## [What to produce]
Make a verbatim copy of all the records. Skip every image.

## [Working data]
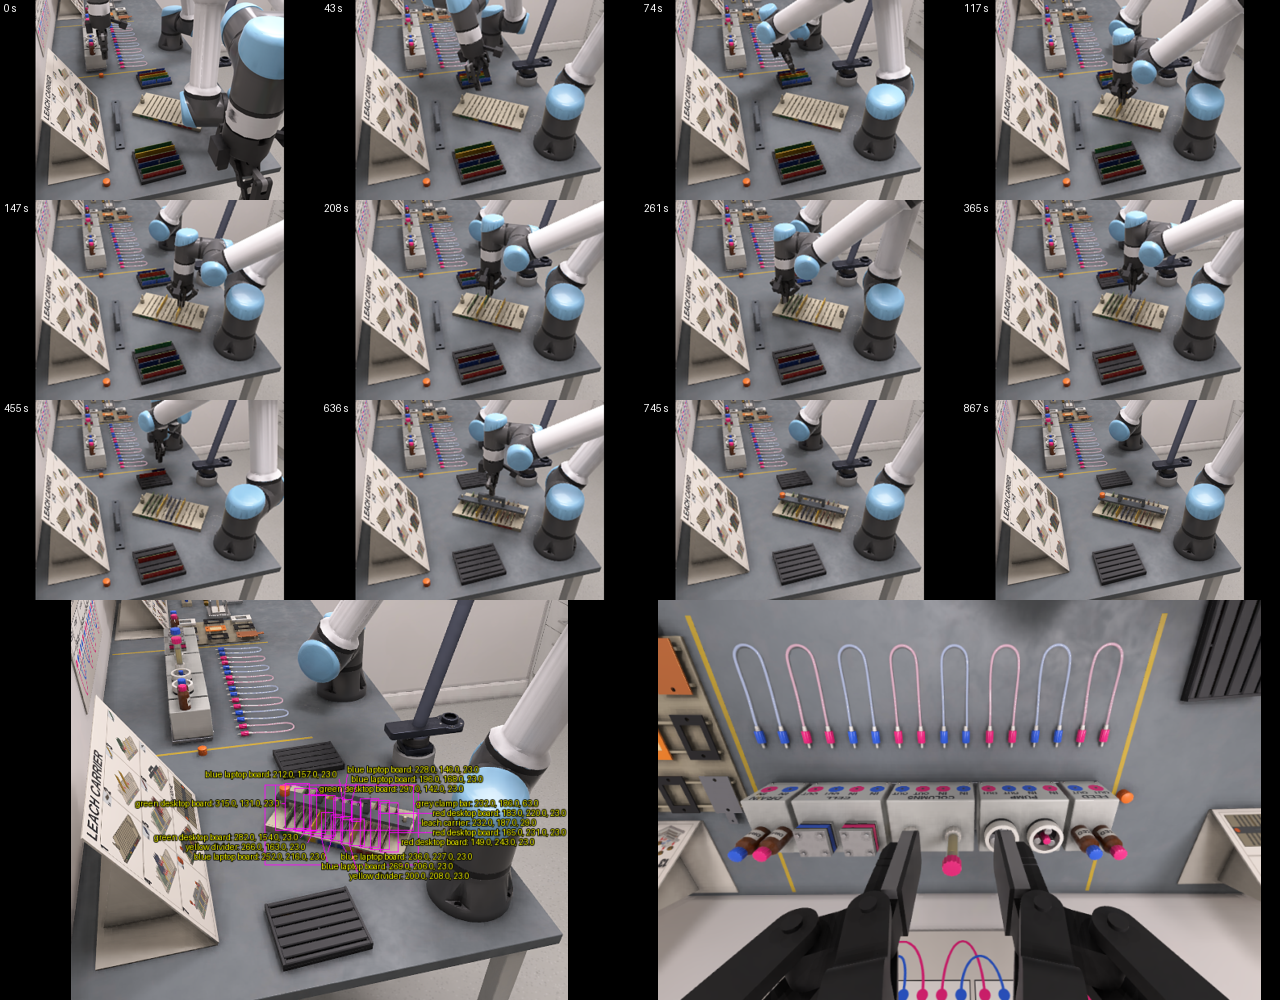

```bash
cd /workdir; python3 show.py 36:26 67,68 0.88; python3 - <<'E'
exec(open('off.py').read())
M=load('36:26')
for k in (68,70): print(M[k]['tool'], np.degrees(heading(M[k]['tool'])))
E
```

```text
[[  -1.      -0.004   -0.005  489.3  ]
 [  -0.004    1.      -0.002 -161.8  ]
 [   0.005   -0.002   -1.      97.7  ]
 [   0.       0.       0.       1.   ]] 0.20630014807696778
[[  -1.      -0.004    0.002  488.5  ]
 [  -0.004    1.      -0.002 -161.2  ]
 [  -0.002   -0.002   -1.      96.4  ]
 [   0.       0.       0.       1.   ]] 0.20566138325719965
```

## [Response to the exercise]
```bash
cd /workdir; python3 show.py 36:26 67,68 0.88; python3 - <<'E'
exec(open('off.py').read())
M=load('36:26')
for k in (68,70): print(M[k]['tool'], np.degrees(heading(M[k]['tool'])))
E
```

```text
[[  -1.      -0.004   -0.005  489.3  ]
 [  -0.004    1.      -0.002 -161.8  ]
 [   0.005   -0.002   -1.      97.7  ]
 [   0.       0.       0.       1.   ]] 0.20630014807696778
[[  -1.      -0.004    0.002  488.5  ]
 [  -0.004    1.      -0.002 -161.2  ]
 [  -0.002   -0.002   -1.      96.4  ]
 [   0.       0.       0.       1.   ]] 0.20566138325719965
```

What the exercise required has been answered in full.